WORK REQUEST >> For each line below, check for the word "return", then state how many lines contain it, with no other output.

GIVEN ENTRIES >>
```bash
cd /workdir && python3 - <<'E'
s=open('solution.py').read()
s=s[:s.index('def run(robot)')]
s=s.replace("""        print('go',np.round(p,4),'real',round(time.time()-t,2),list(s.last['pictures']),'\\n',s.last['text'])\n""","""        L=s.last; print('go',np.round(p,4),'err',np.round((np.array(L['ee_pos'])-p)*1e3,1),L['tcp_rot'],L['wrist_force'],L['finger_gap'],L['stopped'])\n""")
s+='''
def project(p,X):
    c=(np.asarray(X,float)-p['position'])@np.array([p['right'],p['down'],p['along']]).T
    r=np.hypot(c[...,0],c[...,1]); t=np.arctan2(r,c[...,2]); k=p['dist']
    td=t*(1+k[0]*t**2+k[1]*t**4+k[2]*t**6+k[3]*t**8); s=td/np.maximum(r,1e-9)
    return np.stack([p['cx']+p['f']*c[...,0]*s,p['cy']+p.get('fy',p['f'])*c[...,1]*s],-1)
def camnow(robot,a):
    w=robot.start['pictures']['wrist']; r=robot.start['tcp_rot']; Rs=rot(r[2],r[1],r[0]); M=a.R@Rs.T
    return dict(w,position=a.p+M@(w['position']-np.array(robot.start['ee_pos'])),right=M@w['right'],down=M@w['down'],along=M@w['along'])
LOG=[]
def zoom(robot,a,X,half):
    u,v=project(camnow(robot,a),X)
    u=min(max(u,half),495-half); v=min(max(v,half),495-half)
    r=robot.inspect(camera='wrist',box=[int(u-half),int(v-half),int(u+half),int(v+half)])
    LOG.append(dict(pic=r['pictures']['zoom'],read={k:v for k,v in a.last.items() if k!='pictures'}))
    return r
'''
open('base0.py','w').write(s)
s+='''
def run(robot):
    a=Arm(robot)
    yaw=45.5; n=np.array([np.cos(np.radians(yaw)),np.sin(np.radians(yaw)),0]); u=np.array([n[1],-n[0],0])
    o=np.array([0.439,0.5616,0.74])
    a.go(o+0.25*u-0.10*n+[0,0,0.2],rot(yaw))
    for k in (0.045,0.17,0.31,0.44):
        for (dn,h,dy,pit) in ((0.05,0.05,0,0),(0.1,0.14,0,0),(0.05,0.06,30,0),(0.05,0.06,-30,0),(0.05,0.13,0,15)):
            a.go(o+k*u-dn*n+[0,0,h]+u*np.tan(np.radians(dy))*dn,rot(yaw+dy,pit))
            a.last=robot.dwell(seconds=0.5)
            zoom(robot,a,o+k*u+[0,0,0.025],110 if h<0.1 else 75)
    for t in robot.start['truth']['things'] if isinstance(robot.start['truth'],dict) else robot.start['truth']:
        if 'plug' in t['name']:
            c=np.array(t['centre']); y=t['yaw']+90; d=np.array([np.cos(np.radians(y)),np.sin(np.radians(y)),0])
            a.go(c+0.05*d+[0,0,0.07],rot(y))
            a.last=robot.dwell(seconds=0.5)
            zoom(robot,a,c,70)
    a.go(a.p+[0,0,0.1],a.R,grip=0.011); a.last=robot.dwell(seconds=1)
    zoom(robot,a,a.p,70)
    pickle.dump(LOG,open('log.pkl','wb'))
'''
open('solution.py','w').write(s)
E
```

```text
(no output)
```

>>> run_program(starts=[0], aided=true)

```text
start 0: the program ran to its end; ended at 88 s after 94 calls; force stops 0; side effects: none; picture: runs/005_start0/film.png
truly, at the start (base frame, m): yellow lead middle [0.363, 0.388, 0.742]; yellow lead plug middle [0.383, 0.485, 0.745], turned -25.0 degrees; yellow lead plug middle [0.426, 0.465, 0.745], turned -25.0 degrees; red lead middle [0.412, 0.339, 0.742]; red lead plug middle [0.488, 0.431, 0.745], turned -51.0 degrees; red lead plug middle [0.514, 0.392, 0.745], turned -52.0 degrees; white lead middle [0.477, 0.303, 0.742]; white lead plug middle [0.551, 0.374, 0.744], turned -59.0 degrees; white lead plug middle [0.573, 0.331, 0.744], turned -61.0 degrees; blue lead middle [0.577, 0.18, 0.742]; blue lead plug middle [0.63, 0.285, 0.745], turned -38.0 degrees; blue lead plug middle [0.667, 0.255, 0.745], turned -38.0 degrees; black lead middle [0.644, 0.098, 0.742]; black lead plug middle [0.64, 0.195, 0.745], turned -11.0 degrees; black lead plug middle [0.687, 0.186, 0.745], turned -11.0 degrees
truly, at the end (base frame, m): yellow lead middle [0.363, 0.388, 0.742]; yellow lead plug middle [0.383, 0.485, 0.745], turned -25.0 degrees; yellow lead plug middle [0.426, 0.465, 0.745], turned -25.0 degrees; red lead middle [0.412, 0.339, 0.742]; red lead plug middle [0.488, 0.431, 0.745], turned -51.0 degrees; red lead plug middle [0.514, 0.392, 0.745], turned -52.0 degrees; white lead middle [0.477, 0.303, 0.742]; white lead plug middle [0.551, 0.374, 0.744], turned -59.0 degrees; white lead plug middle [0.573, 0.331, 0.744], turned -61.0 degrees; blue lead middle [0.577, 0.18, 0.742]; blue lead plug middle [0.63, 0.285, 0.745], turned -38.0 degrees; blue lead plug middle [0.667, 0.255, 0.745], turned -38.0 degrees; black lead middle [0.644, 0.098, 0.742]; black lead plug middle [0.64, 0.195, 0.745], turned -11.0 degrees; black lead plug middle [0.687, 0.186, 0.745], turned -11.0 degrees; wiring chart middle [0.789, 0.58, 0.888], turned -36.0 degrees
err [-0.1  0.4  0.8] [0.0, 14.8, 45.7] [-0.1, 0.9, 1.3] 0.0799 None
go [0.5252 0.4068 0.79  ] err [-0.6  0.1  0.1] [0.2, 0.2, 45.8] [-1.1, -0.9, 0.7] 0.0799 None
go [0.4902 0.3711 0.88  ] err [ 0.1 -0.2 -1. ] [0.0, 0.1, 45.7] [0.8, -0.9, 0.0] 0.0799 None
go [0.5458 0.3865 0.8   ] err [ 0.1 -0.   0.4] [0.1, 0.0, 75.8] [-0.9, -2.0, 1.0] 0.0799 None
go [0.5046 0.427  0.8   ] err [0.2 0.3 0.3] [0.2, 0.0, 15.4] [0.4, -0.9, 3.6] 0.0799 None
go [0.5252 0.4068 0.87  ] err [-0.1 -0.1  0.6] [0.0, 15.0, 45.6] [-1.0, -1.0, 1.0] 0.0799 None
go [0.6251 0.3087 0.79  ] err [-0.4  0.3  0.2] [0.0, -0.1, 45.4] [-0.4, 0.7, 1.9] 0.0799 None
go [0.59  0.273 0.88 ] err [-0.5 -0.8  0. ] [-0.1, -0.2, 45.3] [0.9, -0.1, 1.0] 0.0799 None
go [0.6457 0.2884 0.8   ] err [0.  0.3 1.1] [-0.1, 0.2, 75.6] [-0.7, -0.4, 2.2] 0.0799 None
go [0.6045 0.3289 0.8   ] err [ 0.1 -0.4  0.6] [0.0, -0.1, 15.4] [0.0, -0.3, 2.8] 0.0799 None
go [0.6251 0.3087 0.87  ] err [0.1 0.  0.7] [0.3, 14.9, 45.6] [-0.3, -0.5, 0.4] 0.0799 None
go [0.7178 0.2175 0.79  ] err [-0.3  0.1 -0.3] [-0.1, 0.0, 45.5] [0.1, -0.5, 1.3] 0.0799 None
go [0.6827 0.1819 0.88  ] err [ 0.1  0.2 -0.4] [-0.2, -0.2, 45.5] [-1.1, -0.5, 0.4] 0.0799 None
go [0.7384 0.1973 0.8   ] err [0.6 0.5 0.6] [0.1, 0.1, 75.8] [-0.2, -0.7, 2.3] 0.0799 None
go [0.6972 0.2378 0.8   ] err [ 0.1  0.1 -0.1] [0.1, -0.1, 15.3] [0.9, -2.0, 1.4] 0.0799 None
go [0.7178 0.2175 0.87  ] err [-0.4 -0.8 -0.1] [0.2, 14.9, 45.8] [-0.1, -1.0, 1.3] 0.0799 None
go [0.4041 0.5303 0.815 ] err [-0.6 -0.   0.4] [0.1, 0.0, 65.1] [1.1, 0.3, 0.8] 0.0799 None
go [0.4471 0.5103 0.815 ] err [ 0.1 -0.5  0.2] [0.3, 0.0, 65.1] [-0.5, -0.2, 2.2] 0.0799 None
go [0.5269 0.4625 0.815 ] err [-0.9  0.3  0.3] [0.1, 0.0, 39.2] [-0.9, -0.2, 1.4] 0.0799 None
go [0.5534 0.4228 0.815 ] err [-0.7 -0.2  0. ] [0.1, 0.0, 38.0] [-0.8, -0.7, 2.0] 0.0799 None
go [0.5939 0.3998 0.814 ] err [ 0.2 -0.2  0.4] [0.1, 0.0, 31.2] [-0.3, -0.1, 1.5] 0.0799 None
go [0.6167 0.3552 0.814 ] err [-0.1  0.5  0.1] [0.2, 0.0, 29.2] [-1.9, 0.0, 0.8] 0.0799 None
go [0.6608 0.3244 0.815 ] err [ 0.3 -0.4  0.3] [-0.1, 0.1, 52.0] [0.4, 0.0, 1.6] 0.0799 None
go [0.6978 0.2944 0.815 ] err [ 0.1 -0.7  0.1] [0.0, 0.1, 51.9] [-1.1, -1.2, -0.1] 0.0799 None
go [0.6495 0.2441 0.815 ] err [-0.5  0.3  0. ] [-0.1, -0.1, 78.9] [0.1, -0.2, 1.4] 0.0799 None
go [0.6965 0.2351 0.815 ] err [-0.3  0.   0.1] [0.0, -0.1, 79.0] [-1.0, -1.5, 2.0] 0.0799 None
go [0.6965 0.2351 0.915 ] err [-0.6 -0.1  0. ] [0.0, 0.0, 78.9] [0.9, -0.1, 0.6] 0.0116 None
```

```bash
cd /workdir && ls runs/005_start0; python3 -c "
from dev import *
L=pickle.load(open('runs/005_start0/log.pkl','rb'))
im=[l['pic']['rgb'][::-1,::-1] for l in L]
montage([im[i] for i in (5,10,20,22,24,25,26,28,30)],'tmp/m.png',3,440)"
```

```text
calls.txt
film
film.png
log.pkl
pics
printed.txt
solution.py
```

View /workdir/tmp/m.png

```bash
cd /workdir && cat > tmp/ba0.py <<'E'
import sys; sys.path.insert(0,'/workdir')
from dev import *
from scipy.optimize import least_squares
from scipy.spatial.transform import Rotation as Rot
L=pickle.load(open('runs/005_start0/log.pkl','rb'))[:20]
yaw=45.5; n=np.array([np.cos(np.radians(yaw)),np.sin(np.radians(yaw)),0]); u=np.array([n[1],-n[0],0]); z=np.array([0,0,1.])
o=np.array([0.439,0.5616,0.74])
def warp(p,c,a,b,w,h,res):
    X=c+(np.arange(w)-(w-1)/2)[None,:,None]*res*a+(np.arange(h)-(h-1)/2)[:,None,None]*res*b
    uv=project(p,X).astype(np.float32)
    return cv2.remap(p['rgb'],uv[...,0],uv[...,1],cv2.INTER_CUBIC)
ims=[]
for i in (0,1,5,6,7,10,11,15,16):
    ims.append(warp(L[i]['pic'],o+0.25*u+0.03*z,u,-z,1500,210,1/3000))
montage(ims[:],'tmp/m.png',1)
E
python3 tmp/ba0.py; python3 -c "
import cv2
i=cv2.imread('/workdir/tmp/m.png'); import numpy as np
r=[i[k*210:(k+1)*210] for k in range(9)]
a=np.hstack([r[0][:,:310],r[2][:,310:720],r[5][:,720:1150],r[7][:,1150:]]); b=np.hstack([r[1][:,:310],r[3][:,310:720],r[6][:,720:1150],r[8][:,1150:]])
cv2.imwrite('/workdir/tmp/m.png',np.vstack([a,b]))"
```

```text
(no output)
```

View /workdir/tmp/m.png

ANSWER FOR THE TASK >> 4